Gosto de dar liberdade aos espetadores 

O Vento Assobiando nas Gruas, o mais recente filme de Jeanne Waltz, teve estreia mundial no Mill Valley Film Festival (Califórnia, EUA) em outubro de 2023, nas salas de cinema em Portugal e na Suíça em fevereiro de 2024 e voltou a ser exibido, no mês de abril, em três universidades da costa Leste dos EUA. Esta história ficcional da autoria de Lídia Jorge, passada no Algarve durante o boom imobiliário dos anos 90, agora tornada filme, aborda várias dimensões da realidade portuguesa contemporânea: o desengano pós-revolucionário, a imigração cabo-verdiana, a herança colonialista e o racismo. 50 anos decorridos da Revolução dos Cravos, e num momento político em que os valores democráticos estão constantemente a ser postos à prova, este filme convida a uma reflexão sobre o discurso de Portugal como uma sociedade não racista e sobre o imperativo de respeitar todos os seres humanos independentemente das suas diferenças, quaisquer que elas sejam. Foi a propósito desta longa-metragem, com um extraordinário elenco de atores, que conversámos com a realizadora sobre o seu percurso biográfico e os temas que atravessam a sua filmografia.

 

Jeanne Waltz (Basileia, 1962) é uma realizadora suíça estabelecida em Portugal desde 1989. Durante a sua carreira profissional, colaborou com vários realizadores portugueses e desempenhou diversas funções para além do papel de realizadora, nomeadamente, gerente de sala, argumentista e diretora de arte. A sua filmografia inclui diversos títulos, entre os quais, três longas-metragens (Daqui p’ra alegria, 2004; Pas Douce, 2007; O Vento Assobiando nas Gruas, 2023), dez curtas, sendo uma delas de animação (Nós, os Lentos, 2020), produzida no âmbito do mestrado em Artes da Animação (Universidade Lusófona de Lisboa).

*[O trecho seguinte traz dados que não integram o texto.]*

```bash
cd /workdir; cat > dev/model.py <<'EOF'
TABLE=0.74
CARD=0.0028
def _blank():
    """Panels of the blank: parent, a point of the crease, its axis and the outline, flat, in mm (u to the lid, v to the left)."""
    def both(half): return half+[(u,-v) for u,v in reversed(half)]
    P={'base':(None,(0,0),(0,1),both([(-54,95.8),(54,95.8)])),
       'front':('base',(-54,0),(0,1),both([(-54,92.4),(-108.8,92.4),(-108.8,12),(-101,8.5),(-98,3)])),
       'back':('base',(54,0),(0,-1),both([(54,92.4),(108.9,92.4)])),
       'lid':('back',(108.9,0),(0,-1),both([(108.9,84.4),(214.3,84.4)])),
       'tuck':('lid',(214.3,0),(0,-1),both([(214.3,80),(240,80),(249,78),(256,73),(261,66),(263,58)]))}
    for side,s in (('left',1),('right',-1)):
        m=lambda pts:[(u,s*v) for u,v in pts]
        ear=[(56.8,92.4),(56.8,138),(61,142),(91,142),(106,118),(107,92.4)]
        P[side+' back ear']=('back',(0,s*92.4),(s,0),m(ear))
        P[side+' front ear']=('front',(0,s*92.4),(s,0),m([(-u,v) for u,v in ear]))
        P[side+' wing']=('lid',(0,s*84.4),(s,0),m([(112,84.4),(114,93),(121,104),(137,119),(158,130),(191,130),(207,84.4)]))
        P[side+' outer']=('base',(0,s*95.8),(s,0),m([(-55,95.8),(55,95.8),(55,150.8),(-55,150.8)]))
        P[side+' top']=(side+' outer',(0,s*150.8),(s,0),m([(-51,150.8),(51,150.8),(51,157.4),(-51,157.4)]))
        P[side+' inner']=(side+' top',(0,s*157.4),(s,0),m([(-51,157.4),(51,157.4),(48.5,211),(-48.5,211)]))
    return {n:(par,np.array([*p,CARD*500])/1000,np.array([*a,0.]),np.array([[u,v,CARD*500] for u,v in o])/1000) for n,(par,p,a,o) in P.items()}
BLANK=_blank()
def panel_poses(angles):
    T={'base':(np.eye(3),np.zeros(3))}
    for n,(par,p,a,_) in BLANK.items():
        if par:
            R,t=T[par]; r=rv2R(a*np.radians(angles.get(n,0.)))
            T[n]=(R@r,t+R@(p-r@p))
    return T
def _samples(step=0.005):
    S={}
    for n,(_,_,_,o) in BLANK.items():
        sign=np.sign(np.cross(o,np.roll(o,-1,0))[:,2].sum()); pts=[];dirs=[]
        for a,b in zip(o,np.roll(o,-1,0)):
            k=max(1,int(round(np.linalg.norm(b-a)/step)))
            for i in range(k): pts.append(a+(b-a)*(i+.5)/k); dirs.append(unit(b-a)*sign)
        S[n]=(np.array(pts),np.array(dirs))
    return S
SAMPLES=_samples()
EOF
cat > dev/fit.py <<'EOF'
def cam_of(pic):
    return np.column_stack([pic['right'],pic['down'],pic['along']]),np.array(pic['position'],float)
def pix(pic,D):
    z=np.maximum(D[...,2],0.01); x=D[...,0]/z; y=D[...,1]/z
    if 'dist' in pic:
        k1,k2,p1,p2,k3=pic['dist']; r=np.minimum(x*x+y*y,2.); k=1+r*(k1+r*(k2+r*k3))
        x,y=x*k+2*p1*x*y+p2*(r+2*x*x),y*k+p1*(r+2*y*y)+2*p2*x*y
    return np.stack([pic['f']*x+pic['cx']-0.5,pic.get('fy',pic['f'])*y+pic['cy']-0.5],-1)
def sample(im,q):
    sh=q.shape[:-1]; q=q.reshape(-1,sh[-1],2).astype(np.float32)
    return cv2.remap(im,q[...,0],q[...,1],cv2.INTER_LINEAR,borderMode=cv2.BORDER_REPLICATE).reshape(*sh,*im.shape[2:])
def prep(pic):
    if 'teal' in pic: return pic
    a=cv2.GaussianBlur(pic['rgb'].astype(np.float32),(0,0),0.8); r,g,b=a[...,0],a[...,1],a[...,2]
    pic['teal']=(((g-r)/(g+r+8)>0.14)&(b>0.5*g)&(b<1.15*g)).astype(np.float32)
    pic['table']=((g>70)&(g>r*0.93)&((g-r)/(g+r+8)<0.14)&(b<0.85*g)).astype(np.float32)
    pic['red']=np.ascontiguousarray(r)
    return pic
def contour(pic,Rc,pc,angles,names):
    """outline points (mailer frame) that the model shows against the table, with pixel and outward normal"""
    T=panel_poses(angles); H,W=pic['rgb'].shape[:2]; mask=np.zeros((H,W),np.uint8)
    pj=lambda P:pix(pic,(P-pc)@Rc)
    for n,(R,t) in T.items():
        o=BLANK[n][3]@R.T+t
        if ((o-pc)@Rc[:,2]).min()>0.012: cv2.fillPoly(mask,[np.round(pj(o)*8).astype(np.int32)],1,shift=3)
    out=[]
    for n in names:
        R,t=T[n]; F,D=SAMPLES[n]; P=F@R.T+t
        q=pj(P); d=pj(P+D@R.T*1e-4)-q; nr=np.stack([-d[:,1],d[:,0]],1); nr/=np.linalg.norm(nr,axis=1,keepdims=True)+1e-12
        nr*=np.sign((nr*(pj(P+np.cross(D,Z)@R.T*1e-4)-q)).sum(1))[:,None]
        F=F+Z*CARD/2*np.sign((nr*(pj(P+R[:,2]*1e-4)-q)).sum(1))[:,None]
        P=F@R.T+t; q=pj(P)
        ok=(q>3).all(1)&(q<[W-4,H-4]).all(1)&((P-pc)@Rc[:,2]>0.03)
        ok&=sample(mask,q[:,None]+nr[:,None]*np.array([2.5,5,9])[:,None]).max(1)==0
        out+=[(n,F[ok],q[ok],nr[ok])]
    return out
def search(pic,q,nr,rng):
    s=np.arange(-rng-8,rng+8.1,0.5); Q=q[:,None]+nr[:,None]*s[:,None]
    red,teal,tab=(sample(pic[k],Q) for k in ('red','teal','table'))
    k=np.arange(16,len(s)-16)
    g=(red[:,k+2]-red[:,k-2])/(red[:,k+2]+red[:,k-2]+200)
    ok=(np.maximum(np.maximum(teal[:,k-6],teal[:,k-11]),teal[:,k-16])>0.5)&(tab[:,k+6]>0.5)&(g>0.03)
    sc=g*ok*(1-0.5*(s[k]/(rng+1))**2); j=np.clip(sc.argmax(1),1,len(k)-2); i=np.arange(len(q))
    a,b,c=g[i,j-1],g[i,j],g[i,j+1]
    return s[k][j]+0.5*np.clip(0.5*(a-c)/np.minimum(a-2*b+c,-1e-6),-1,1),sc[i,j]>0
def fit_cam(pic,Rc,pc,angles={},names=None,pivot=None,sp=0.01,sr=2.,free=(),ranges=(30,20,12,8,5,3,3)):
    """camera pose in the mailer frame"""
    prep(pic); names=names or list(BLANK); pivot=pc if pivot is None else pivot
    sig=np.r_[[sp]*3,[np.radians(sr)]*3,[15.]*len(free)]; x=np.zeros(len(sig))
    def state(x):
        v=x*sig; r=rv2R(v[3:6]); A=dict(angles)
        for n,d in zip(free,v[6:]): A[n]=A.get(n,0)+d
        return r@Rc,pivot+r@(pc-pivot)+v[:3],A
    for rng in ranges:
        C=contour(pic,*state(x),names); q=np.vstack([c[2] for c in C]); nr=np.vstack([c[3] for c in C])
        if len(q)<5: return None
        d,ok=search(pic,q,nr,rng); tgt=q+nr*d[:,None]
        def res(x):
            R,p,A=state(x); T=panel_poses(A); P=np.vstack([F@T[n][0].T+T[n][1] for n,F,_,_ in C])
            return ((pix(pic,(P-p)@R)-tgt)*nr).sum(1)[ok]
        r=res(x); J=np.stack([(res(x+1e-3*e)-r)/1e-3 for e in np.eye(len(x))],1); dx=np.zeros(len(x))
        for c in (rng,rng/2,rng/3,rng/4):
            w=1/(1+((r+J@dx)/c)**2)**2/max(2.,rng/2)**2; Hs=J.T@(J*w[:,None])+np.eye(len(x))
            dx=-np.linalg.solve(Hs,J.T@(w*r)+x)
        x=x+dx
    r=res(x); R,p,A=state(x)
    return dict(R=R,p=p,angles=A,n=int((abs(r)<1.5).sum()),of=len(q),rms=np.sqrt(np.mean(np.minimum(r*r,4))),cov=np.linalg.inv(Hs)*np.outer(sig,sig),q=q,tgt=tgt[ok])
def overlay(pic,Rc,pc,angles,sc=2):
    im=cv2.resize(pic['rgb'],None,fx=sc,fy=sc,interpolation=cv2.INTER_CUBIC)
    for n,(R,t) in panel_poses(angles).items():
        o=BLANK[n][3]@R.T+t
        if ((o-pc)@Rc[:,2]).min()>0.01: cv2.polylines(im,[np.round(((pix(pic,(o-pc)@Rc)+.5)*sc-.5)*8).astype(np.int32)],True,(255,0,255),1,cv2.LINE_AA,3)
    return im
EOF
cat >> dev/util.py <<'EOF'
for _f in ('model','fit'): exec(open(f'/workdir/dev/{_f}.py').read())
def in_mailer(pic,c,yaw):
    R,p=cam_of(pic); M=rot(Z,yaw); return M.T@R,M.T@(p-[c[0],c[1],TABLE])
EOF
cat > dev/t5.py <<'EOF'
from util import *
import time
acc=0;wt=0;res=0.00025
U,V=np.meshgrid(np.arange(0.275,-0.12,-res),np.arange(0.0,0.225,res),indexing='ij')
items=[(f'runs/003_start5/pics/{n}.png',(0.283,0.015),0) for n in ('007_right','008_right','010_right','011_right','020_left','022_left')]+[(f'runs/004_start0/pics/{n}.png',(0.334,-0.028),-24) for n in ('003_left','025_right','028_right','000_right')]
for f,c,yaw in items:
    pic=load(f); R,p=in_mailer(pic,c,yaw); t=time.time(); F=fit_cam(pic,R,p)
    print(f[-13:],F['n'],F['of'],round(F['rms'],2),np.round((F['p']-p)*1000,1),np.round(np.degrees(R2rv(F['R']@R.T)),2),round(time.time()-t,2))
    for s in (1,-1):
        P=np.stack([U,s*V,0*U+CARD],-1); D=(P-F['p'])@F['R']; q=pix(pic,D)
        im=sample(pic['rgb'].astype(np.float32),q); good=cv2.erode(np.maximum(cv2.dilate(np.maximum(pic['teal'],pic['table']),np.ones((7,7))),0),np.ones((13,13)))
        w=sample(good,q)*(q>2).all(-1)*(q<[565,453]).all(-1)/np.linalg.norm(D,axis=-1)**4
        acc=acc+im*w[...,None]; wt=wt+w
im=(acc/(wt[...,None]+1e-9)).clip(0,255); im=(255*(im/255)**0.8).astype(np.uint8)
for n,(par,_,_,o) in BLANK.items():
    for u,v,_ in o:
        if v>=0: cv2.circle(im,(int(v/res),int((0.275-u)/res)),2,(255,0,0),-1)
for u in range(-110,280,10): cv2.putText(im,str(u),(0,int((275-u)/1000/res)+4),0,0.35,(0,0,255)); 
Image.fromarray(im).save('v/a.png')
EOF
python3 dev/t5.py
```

Embora até hoje não tenham tido a devida atenção por parte da crítica, os seus filmes receberam diversas nomeações e prémios em festivais de cinema internacionais, entre os quais destacam-se o Prémio Revelação para Daqui p’ra alegria (Caminhos do Cinema Português, Coimbra, 2004), e os prémios FIPRESCI (50º Festival de Cinema de San Francisco, 2007) e Melhor Argumento Original (Swiss Film Prize, 2008) para Pas Douce. O conflito existencial, a perda, os deslocamentos, as relações familiares e intergeracionais são algumas das temáticas que atravessam a sua obra.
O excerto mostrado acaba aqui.